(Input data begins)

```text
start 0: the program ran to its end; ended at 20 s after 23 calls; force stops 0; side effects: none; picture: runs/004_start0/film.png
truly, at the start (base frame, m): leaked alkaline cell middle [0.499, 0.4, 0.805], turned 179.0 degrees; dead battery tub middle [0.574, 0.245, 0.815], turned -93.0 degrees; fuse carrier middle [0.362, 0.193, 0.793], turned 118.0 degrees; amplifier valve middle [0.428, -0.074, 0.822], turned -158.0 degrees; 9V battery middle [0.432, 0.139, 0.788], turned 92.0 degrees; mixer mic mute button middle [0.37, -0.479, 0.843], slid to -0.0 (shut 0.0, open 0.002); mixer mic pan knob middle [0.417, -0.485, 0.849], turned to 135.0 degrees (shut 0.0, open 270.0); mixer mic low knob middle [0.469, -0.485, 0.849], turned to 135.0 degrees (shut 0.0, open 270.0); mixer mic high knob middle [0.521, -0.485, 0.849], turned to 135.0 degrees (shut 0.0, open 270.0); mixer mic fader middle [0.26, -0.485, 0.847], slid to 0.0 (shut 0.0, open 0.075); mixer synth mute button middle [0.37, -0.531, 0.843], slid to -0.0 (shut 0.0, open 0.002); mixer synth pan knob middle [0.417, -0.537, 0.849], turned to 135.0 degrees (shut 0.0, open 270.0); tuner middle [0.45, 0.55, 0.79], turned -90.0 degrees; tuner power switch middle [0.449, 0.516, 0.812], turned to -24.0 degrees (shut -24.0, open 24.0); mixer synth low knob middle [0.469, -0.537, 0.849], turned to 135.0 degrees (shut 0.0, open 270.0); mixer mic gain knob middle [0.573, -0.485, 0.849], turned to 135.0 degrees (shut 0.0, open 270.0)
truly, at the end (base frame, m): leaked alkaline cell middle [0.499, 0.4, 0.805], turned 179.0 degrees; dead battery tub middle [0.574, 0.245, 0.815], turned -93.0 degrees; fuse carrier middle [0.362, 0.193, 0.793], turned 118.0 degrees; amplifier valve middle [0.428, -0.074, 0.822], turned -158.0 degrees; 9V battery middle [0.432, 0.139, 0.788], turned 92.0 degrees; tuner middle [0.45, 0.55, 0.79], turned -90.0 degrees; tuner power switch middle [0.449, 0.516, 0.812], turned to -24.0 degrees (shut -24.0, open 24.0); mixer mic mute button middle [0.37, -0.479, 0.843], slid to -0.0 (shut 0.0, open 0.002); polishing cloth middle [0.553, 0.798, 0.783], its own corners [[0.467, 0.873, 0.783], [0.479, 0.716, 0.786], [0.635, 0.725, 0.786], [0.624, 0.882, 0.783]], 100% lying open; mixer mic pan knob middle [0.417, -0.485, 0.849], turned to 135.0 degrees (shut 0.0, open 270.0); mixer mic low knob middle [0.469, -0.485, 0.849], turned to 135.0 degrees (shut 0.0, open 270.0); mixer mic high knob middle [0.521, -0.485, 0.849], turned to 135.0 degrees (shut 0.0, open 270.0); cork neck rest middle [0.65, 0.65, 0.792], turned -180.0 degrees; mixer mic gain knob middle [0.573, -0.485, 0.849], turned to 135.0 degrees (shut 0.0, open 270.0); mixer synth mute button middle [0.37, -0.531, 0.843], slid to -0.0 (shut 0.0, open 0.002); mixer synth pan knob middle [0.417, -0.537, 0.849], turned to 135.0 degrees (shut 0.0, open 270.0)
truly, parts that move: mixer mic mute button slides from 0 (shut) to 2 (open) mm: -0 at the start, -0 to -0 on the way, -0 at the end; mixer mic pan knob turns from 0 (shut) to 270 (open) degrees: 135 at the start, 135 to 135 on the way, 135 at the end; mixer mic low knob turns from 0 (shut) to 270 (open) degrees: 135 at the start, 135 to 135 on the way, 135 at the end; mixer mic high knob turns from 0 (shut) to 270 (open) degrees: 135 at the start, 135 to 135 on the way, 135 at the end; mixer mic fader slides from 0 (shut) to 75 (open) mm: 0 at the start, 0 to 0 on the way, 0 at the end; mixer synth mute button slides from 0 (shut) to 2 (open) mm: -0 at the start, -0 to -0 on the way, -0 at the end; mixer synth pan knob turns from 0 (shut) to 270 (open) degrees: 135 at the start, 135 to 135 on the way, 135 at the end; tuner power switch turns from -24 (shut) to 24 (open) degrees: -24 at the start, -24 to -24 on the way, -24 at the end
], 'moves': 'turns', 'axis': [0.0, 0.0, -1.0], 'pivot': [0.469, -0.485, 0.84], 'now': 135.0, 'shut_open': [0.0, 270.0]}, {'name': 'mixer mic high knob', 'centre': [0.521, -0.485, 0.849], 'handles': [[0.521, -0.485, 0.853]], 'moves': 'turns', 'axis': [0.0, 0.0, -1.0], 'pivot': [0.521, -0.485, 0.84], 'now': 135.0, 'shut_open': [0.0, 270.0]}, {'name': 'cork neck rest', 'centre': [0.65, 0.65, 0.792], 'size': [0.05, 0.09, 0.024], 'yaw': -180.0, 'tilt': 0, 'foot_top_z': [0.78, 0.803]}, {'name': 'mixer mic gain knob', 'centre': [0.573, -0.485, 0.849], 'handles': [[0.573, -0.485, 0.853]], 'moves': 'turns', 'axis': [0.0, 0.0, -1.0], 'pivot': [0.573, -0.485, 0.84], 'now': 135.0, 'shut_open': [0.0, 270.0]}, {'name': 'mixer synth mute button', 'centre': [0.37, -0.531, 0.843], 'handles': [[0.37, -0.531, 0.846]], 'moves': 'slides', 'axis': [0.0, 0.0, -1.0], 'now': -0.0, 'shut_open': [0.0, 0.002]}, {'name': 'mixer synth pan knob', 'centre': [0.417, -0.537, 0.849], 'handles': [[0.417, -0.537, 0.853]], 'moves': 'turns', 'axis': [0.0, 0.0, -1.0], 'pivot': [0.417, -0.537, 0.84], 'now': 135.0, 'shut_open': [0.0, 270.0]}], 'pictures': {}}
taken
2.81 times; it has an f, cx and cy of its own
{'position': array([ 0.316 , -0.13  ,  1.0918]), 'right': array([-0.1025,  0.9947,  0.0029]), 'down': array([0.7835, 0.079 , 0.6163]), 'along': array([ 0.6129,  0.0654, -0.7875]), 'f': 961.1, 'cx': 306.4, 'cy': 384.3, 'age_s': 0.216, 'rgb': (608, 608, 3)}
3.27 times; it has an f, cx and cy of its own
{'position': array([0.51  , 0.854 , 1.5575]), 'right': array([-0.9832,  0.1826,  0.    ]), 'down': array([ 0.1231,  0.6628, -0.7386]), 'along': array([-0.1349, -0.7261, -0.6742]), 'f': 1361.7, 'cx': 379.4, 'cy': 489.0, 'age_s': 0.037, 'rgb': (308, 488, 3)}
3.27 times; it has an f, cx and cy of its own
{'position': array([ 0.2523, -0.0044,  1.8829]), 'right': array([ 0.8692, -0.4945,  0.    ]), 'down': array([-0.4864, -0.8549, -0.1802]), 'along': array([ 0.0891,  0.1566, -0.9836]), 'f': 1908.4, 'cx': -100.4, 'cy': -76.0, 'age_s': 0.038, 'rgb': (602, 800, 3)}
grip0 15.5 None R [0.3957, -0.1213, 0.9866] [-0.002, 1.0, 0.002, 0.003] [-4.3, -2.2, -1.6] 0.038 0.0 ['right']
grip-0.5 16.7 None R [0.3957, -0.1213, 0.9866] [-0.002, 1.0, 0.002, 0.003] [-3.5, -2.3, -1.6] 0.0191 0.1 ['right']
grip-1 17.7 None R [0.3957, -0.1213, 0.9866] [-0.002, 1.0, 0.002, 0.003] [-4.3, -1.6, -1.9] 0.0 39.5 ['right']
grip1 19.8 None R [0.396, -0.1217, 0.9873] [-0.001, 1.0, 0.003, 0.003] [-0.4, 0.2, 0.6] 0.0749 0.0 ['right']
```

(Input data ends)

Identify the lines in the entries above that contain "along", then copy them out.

{'position': array([ 0.316 , -0.13  ,  1.0918]), 'right': array([-0.1025,  0.9947,  0.0029]), 'down': array([0.7835, 0.079 , 0.6163]), 'along': array([ 0.6129,  0.0654, -0.7875]), 'f': 961.1, 'cx': 306.4, 'cy': 384.3, 'age_s': 0.216, 'rgb': (608, 608, 3)}
{'position': array([0.51  , 0.854 , 1.5575]), 'right': array([-0.9832,  0.1826,  0.    ]), 'down': array([ 0.1231,  0.6628, -0.7386]), 'along': array([-0.1349, -0.7261, -0.6742]), 'f': 1361.7, 'cx': 379.4, 'cy': 489.0, 'age_s': 0.037, 'rgb': (308, 488, 3)}
{'position': array([ 0.2523, -0.0044,  1.8829]), 'right': array([ 0.8692, -0.4945,  0.    ]), 'down': array([-0.4864, -0.8549, -0.1802]), 'along': array([ 0.0891,  0.1566, -0.9836]), 'f': 1908.4, 'cx': -100.4, 'cy': -76.0, 'age_s': 0.038, 'rgb': (602, 800, 3)}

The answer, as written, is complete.